Air freight emits approximately 500 to 600 grams of CO2 per tonne-kilometre, compared to 10-20 g for ocean shipping and 60-80 g for road transport. However, it represents only 2% of global freight volumes but approximately 35% of the value of goods transported.

02

What is SAF and how does it reduce emissions?

SAF (Sustainable Aviation Fuel) is aviation fuel produced from sustainable feedstocks (used cooking oils, agricultural residues, waste). It can reduce CO2 emissions by up to 80% on a lifecycle basis compared to fossil jet fuel.

03

Is carbon offsetting reliable for air freight?

Carbon offsetting through certified projects (Gold Standard, Verra VCS) is a complementary tool but does not replace direct emission reductions. Private Jets Connect offers certified offsetting options for every cargo charter flight.

04

What environmental regulations apply to air freight?

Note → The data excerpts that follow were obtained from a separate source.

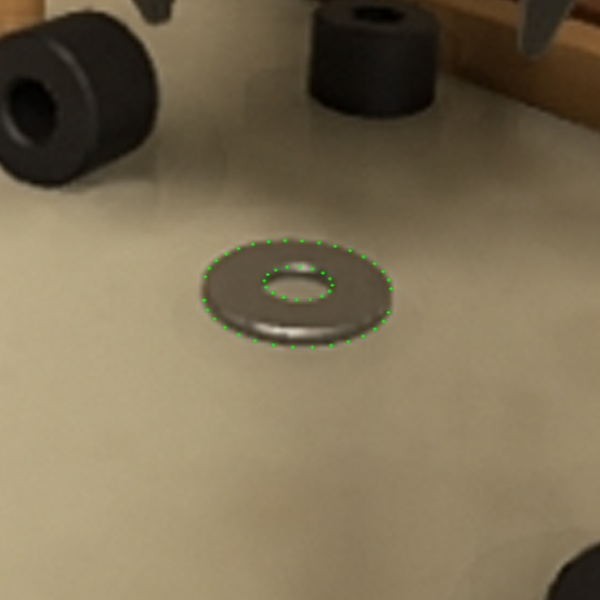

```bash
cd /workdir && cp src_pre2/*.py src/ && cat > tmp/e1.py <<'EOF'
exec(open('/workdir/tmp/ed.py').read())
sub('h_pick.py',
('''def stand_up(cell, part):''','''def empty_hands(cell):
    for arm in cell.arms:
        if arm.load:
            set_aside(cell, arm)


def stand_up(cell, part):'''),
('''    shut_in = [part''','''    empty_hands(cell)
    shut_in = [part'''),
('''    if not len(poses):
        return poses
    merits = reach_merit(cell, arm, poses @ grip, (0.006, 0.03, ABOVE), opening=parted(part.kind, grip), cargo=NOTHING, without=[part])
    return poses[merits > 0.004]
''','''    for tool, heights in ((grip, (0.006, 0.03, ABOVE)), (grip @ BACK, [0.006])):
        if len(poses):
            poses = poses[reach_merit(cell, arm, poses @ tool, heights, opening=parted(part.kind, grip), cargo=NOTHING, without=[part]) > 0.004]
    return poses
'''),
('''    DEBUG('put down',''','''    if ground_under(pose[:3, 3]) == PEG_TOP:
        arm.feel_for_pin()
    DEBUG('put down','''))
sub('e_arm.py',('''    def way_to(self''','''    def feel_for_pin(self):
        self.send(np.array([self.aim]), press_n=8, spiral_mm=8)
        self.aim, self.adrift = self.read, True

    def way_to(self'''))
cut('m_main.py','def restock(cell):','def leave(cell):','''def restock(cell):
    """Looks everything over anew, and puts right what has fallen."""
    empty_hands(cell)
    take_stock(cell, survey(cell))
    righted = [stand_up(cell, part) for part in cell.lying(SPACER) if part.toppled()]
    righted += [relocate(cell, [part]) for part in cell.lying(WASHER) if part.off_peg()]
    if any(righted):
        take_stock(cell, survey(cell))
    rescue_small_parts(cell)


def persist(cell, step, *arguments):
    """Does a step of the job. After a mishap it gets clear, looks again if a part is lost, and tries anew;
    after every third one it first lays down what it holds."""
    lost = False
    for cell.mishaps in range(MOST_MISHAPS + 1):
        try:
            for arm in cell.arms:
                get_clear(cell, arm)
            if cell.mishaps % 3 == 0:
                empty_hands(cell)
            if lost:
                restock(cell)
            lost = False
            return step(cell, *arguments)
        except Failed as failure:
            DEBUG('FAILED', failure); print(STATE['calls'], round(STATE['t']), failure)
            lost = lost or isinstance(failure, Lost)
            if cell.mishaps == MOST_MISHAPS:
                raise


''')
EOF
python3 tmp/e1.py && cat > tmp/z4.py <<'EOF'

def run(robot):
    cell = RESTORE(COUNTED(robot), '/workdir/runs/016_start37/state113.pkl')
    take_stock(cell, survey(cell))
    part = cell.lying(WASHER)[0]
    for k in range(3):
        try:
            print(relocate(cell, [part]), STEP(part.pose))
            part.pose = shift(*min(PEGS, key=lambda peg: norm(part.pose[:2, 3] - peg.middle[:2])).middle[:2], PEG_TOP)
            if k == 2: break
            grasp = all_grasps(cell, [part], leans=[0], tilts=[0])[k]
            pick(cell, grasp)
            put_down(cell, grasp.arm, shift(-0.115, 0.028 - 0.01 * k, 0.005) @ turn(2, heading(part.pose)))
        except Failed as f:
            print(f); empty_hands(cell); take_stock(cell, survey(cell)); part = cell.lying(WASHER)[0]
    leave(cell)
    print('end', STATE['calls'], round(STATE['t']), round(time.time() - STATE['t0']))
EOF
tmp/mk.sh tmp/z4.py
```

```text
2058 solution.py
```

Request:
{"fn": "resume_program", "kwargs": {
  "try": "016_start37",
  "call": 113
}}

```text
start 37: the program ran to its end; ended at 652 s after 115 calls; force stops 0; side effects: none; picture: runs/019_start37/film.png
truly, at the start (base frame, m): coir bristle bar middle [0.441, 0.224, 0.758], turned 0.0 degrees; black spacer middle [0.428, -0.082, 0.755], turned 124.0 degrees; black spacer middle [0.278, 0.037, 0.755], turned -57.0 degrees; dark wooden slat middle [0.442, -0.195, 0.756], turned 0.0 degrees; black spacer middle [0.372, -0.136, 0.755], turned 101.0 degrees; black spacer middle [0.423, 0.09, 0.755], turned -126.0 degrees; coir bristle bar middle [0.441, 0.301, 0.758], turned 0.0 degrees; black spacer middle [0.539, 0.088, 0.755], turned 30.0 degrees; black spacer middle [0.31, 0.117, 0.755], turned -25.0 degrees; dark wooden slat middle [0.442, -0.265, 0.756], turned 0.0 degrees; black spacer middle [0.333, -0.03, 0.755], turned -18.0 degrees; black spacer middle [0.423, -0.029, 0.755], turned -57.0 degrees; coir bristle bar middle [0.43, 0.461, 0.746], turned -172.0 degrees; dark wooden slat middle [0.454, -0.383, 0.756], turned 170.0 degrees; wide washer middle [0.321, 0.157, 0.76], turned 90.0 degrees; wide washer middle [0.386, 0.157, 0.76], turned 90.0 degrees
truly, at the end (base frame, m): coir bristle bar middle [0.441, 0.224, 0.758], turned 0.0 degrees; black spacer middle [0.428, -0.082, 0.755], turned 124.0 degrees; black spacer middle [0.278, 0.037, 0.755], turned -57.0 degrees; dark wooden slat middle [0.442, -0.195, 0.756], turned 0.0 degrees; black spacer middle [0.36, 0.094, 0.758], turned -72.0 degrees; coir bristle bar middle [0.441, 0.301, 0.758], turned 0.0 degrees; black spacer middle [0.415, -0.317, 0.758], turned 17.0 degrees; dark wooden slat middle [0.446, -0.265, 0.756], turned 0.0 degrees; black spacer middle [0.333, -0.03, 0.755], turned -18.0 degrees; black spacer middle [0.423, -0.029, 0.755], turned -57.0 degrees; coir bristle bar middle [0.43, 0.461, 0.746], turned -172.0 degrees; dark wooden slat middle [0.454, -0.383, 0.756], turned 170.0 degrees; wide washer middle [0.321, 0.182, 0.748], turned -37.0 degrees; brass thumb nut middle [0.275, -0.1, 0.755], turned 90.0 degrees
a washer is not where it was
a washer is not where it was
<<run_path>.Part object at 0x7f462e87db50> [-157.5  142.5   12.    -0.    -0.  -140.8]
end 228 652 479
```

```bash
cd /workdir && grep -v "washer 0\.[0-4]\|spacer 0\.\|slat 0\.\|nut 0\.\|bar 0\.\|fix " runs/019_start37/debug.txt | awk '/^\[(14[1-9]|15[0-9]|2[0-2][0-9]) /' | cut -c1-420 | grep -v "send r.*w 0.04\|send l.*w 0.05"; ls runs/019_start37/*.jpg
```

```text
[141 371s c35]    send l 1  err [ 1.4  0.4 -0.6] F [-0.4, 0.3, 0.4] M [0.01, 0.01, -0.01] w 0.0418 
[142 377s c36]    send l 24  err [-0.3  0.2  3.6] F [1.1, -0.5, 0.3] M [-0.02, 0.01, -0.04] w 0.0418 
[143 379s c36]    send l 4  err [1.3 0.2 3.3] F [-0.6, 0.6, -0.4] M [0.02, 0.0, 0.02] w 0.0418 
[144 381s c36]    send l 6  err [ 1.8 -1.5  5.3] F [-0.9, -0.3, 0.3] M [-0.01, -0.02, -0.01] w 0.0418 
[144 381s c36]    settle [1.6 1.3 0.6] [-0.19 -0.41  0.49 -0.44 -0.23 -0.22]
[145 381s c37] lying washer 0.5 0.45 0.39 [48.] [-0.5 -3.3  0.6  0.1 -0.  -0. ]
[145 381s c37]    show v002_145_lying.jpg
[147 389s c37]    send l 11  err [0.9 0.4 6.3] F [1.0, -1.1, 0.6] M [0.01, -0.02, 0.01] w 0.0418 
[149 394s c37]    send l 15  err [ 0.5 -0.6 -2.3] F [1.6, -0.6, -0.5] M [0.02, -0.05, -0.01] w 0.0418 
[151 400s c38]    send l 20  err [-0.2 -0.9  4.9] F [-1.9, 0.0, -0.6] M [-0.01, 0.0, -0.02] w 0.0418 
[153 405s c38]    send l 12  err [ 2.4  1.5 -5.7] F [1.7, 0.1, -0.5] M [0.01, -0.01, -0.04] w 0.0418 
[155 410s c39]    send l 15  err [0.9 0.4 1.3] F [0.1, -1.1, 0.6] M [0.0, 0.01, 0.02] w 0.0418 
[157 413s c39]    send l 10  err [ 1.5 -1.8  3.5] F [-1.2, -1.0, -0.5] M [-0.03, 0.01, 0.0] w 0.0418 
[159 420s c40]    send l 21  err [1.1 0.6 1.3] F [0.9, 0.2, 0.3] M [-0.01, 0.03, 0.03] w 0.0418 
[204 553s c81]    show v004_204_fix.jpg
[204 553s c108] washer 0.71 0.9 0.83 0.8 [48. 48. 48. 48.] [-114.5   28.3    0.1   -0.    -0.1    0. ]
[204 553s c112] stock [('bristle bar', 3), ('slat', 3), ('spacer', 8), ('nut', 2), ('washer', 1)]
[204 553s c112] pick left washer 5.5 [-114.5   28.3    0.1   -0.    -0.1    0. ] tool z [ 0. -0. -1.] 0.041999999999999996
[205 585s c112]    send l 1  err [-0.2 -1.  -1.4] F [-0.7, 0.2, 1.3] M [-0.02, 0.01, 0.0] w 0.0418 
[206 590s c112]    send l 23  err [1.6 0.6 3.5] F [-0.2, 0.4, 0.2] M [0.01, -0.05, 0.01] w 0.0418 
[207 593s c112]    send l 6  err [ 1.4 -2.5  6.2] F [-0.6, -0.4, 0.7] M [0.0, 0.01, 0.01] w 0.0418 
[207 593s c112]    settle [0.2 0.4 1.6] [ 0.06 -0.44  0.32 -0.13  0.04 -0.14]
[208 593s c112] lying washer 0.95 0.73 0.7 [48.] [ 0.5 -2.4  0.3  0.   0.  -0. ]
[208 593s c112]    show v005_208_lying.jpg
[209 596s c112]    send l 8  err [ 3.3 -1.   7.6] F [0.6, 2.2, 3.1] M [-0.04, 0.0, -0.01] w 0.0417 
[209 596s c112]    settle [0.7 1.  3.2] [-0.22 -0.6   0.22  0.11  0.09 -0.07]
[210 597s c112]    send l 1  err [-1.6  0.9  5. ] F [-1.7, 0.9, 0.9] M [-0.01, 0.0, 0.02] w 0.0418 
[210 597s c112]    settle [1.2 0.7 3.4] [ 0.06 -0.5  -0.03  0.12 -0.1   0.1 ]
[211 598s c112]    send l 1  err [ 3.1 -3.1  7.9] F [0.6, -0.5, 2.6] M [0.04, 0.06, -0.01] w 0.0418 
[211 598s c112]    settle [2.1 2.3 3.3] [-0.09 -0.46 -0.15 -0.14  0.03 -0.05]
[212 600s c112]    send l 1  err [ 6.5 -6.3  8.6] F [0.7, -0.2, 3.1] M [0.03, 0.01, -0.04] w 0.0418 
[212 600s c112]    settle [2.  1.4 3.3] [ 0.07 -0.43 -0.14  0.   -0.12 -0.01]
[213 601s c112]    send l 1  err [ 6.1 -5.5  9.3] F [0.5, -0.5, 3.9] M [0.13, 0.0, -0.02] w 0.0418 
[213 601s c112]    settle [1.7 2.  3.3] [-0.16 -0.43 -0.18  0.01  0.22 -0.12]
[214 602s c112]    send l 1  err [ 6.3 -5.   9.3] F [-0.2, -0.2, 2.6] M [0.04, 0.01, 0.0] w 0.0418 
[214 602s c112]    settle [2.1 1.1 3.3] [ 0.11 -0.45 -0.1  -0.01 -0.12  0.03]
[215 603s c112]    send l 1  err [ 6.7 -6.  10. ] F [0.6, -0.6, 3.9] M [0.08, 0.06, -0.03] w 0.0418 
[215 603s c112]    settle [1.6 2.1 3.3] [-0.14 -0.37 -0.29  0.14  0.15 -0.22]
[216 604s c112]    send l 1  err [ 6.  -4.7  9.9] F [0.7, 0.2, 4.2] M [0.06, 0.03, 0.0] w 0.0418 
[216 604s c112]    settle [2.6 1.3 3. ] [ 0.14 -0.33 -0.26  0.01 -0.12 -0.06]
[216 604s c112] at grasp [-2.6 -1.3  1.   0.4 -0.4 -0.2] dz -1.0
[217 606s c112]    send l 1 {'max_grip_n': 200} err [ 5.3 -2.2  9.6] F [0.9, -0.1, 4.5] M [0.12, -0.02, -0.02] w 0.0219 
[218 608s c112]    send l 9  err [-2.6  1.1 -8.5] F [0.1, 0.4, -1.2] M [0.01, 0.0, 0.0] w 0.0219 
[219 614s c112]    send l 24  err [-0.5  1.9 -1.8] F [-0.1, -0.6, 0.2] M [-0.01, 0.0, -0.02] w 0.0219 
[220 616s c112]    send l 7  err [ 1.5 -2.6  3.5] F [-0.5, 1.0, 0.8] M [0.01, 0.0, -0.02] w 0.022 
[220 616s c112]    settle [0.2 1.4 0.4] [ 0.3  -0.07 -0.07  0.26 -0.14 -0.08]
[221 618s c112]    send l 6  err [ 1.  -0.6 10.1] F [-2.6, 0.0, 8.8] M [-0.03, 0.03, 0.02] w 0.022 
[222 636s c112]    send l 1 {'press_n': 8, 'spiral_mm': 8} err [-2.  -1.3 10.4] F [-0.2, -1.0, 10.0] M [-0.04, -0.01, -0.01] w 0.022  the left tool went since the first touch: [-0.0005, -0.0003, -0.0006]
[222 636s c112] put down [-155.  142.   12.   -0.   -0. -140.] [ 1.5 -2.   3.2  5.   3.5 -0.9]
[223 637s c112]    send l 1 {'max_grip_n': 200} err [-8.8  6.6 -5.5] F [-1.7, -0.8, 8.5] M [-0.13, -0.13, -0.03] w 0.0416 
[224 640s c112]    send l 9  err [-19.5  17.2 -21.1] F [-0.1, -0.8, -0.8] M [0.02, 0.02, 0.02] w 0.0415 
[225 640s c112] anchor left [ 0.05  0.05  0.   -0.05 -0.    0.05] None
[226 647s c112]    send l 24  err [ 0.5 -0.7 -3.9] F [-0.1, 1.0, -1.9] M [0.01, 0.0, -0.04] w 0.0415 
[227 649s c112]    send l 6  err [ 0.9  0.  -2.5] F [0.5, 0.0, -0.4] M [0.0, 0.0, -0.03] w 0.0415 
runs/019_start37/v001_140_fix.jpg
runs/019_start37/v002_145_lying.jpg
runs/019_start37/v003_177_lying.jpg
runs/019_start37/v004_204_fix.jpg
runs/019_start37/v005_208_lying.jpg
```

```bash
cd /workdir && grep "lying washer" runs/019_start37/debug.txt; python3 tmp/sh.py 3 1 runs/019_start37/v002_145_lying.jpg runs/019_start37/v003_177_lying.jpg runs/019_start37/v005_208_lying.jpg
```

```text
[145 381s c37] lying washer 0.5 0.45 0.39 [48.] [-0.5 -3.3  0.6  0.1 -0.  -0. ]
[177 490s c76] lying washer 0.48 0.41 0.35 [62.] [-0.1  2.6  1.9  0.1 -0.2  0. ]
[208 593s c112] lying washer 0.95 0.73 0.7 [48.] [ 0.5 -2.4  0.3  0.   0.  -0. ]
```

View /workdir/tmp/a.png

Air freight is subject to CORSIA (ICAO’s offsetting scheme), the EU ETS (European carbon market), and national SAF blending mandates. The ReFuelEU Aviation regulation mandates an increasing share of SAF from 2026 onwards.

05

Does sustainable air freight cost more?

Yes, using SAF generates a surcharge of 2 to 5 times compared to conventional jet fuel. Carbon offsetting adds approximately EUR 5 to 15 per tonne of CO2. These costs are decreasing progressively as SAF production capacity scales up.